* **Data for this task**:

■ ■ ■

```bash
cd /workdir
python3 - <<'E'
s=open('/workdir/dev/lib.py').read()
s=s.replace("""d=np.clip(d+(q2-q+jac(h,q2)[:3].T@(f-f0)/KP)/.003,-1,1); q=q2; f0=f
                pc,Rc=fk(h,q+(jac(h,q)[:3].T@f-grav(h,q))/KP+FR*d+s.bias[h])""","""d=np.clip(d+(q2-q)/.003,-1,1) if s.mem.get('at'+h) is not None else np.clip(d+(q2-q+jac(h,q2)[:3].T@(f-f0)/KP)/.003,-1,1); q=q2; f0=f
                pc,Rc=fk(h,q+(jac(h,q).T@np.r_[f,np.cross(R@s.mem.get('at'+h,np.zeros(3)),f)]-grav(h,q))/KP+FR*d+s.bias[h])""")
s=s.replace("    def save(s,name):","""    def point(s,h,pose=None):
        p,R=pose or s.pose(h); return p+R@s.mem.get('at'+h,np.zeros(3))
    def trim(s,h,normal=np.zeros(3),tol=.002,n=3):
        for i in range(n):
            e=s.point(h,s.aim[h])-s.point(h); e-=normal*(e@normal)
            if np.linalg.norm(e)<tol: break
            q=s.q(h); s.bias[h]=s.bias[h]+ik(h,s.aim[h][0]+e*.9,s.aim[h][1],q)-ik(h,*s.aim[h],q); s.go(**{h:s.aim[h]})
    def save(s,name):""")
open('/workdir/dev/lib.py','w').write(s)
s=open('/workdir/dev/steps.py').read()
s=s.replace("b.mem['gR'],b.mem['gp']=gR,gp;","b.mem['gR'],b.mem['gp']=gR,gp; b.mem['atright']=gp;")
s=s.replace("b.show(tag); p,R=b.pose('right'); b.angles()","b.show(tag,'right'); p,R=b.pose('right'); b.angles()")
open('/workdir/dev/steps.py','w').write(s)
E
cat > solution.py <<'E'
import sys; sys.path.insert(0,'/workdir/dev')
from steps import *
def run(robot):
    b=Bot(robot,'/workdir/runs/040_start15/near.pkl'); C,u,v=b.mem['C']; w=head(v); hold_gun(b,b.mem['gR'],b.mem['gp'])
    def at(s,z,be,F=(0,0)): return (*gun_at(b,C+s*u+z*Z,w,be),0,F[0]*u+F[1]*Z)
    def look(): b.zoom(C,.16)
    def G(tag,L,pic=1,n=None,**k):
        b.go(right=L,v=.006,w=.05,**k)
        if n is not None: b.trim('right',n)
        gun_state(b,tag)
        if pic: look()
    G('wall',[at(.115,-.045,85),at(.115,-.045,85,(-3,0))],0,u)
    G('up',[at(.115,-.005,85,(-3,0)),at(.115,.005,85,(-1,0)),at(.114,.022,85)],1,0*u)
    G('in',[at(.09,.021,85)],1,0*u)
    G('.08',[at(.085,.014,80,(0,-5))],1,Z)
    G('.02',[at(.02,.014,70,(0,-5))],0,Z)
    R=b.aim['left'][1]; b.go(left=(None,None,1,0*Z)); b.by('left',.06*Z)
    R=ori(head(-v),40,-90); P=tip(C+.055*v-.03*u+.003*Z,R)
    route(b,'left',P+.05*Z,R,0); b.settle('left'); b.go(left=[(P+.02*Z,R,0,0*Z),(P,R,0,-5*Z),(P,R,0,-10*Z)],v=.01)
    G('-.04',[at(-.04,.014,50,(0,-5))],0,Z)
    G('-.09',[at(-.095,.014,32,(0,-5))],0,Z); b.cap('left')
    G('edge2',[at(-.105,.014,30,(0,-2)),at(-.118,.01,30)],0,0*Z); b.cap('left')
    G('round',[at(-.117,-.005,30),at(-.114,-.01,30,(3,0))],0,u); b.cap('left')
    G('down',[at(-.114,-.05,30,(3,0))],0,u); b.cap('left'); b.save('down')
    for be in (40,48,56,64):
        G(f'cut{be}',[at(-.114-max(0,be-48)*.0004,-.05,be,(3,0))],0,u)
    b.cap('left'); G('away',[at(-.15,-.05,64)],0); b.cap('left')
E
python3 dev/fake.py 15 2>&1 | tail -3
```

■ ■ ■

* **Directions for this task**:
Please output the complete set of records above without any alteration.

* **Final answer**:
```bash
cd /workdir
python3 - <<'E'
s=open('/workdir/dev/lib.py').read()
s=s.replace("""d=np.clip(d+(q2-q+jac(h,q2)[:3].T@(f-f0)/KP)/.003,-1,1); q=q2; f0=f
                pc,Rc=fk(h,q+(jac(h,q)[:3].T@f-grav(h,q))/KP+FR*d+s.bias[h])""","""d=np.clip(d+(q2-q)/.003,-1,1) if s.mem.get('at'+h) is not None else np.clip(d+(q2-q+jac(h,q2)[:3].T@(f-f0)/KP)/.003,-1,1); q=q2; f0=f
                pc,Rc=fk(h,q+(jac(h,q).T@np.r_[f,np.cross(R@s.mem.get('at'+h,np.zeros(3)),f)]-grav(h,q))/KP+FR*d+s.bias[h])""")
s=s.replace("    def save(s,name):","""    def point(s,h,pose=None):
        p,R=pose or s.pose(h); return p+R@s.mem.get('at'+h,np.zeros(3))
    def trim(s,h,normal=np.zeros(3),tol=.002,n=3):
        for i in range(n):
            e=s.point(h,s.aim[h])-s.point(h); e-=normal*(e@normal)
            if np.linalg.norm(e)<tol: break
            q=s.q(h); s.bias[h]=s.bias[h]+ik(h,s.aim[h][0]+e*.9,s.aim[h][1],q)-ik(h,*s.aim[h],q); s.go(**{h:s.aim[h]})
    def save(s,name):""")
open('/workdir/dev/lib.py','w').write(s)
s=open('/workdir/dev/steps.py').read()
s=s.replace("b.mem['gR'],b.mem['gp']=gR,gp;","b.mem['gR'],b.mem['gp']=gR,gp; b.mem['atright']=gp;")
s=s.replace("b.show(tag); p,R=b.pose('right'); b.angles()","b.show(tag,'right'); p,R=b.pose('right'); b.angles()")
open('/workdir/dev/steps.py','w').write(s)
E
cat > solution.py <<'E'
import sys; sys.path.insert(0,'/workdir/dev')
from steps import *
def run(robot):
    b=Bot(robot,'/workdir/runs/040_start15/near.pkl'); C,u,v=b.mem['C']; w=head(v); hold_gun(b,b.mem['gR'],b.mem['gp'])
    def at(s,z,be,F=(0,0)): return (*gun_at(b,C+s*u+z*Z,w,be),0,F[0]*u+F[1]*Z)
    def look(): b.zoom(C,.16)
    def G(tag,L,pic=1,n=None,**k):
        b.go(right=L,v=.006,w=.05,**k)
        if n is not None: b.trim('right',n)
        gun_state(b,tag)
        if pic: look()
    G('wall',[at(.115,-.045,85),at(.115,-.045,85,(-3,0))],0,u)
    G('up',[at(.115,-.005,85,(-3,0)),at(.115,.005,85,(-1,0)),at(.114,.022,85)],1,0*u)
    G('in',[at(.09,.021,85)],1,0*u)
    G('.08',[at(.085,.014,80,(0,-5))],1,Z)
    G('.02',[at(.02,.014,70,(0,-5))],0,Z)
    R=b.aim['left'][1]; b.go(left=(None,None,1,0*Z)); b.by('left',.06*Z)
    R=ori(head(-v),40,-90); P=tip(C+.055*v-.03*u+.003*Z,R)
    route(b,'left',P+.05*Z,R,0); b.settle('left'); b.go(left=[(P+.02*Z,R,0,0*Z),(P,R,0,-5*Z),(P,R,0,-10*Z)],v=.01)
    G('-.04',[at(-.04,.014,50,(0,-5))],0,Z)
    G('-.09',[at(-.095,.014,32,(0,-5))],0,Z); b.cap('left')
    G('edge2',[at(-.105,.014,30,(0,-2)),at(-.118,.01,30)],0,0*Z); b.cap('left')
    G('round',[at(-.117,-.005,30),at(-.114,-.01,30,(3,0))],0,u); b.cap('left')
    G('down',[at(-.114,-.05,30,(3,0))],0,u); b.cap('left'); b.save('down')
    for be in (40,48,56,64):
        G(f'cut{be}',[at(-.114-max(0,be-48)*.0004,-.05,be,(3,0))],0,u)
    b.cap('left'); G('away',[at(-.15,-.05,64)],0); b.cap('left')
E
python3 dev/fake.py 15 2>&1 | tail -3
```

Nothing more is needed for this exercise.